D. Survival. The representations and warranties of Source set forth
--------
in this Agreement will survive the Closing for a period of three years from the
date of the Closing and shall thereafter terminate except that (i) the liability
of Source will extend beyond such three-year period with respect to any claim
which has been asserted in a written notice before the expiration of such three
year period and (ii) the representation and warranties of Source (a) set forth
in Section 4.3B, (b) related to third party claims and consents, including all
matters set forth on Schedule 4.6 and any other third party claims now existing
or hereafter arising for which Source has indemnified or agreed to indemnify
Insight and/or NewCo and/or their respective affiliates and (c) the Intellectual
Property, including all matters set forth on Schedule 4.8 hereof and the
indemnity obligations of Source related thereto, will survive the Closing and
will continue in full force and effect without limitation. The covenants and
agreements of Source in this Agreement and the indemnity obligations of Source
related thereto will survive the Closing and will continue in full force and
effect until fully performed or discharged.

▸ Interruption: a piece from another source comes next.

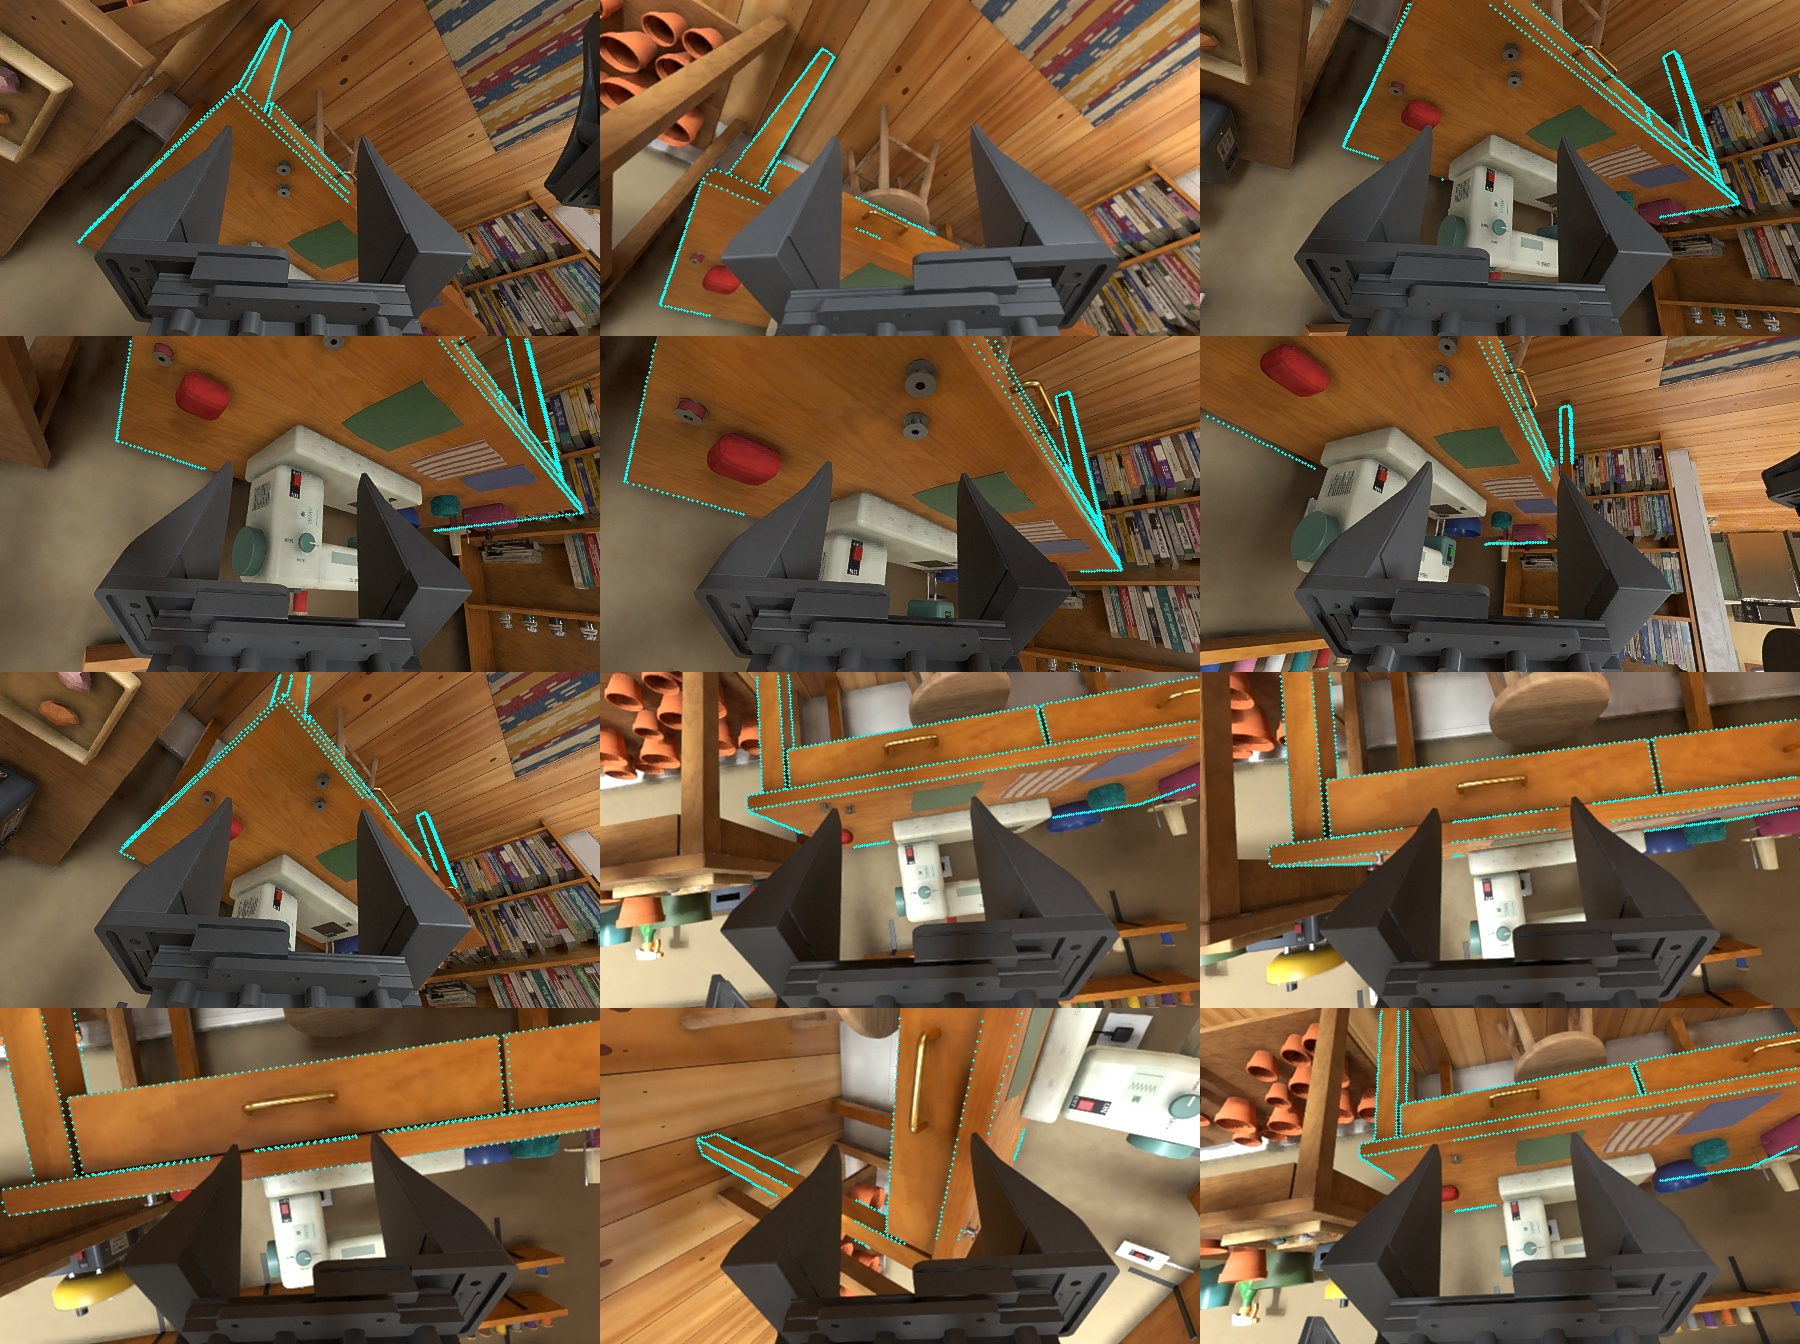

Section 10.2. Indemnification by Insight. From and after the Closing,
--------------------------
Insight agrees to indemnify, defend and hold NewCo and Source harmless from and
against and in respect of, and shall reimburse NewCo and Source for:
A. Insight's Breach. Any and all Losses resulting from any
----------------
misrepresentation, breach of warranty or nonfulfillment of any covenant or
agreement by or on the part of Insight under this Agreement or in any
certificate or other document delivered by Insight to Source pursuant to this
Agreement including any and all actions, claims, suits, proceedings, demands,
assessments, judgments and costs, including, reasonable attorneys' fees, court
costs and interest incurred as a result of such Losses.
B. Survival. The representations and warranties and Insight's
--------
indemnity obligations set forth in this Agreement, shall survive the Closing.
Section 10.3. Indemnification by NewCo. From and after the Closing, NewCo
------------------------
agrees to indemnify, defend and hold Source and its Affiliates harmless from
and against and in respect of, and shall reimburse Source for any Losses
suffered related to NewCo's failure to pay any liabilities assumed by NewCo
under Section 2.5 hereof.
25
Section 10.4. Indemnity Procedure.
-------------------
A. Third Party Claims. In the event any party receives written
------------------
notice of the commencement of any action or proceeding, the assertion of any
claim by a third party or the threatened imposition of any Loss for which
indemnity may be sought pursuant to this Article X ("Claim"), and such party
(the "Indemnified Party") intends to seek indemnification from the other party
(the "Indemnifying Party") pursuant to this Article X, the Indemnified Party
shall provide the Indemnifying Party with prompt written notice of such Claim
and the Indemnifying Party shall have the right to assume control of the defense
(with counsel selected by it), appeal or settlement of such Claim with respect
to which such indemnity has been invoked, and the Indemnified Party will fully
cooperate with the Indemnifying Party in connection therewith. The Indemnifying
Party shall bear the entire cost of defending such Claim and the Indemnifying
Party shall not be liable for any further legal or other expenses subsequently
incurred by the Indemnified Party in connection with such defense unless
otherwise agreed to in writing by the parties or as herein provided; provided,
however, the Indemnified Party shall have the right to participate in such
defense, at its own cost and expense, and the Indemnified Party shall have the
obligation to cooperate with such defense. If the Indemnifying Party does not
timely assume the entire defense of such Claim, the Indemnified Party may assume
such defense and the Indemnifying Party shall bear the entire cost of defending
such Claim. The Indemnifying Party shall not have the right to settle any such
Claim without the written consent of the Indemnified Party unless settlement
contemplates only a general release for money damages to be paid solely by the
Indemnifying Party. Failure of a party to give prompt notice of a Claim for
which indemnification is sought hereunder shall not affect such party's right to
indemnification hereunder except to the extent that the Indemnifying Party shall
have been prejudiced as a result of such failure, and except that the
Indemnifying Party shall not be liable for any expenses incurred during the
period in which the Indemnified Party failed to give notice.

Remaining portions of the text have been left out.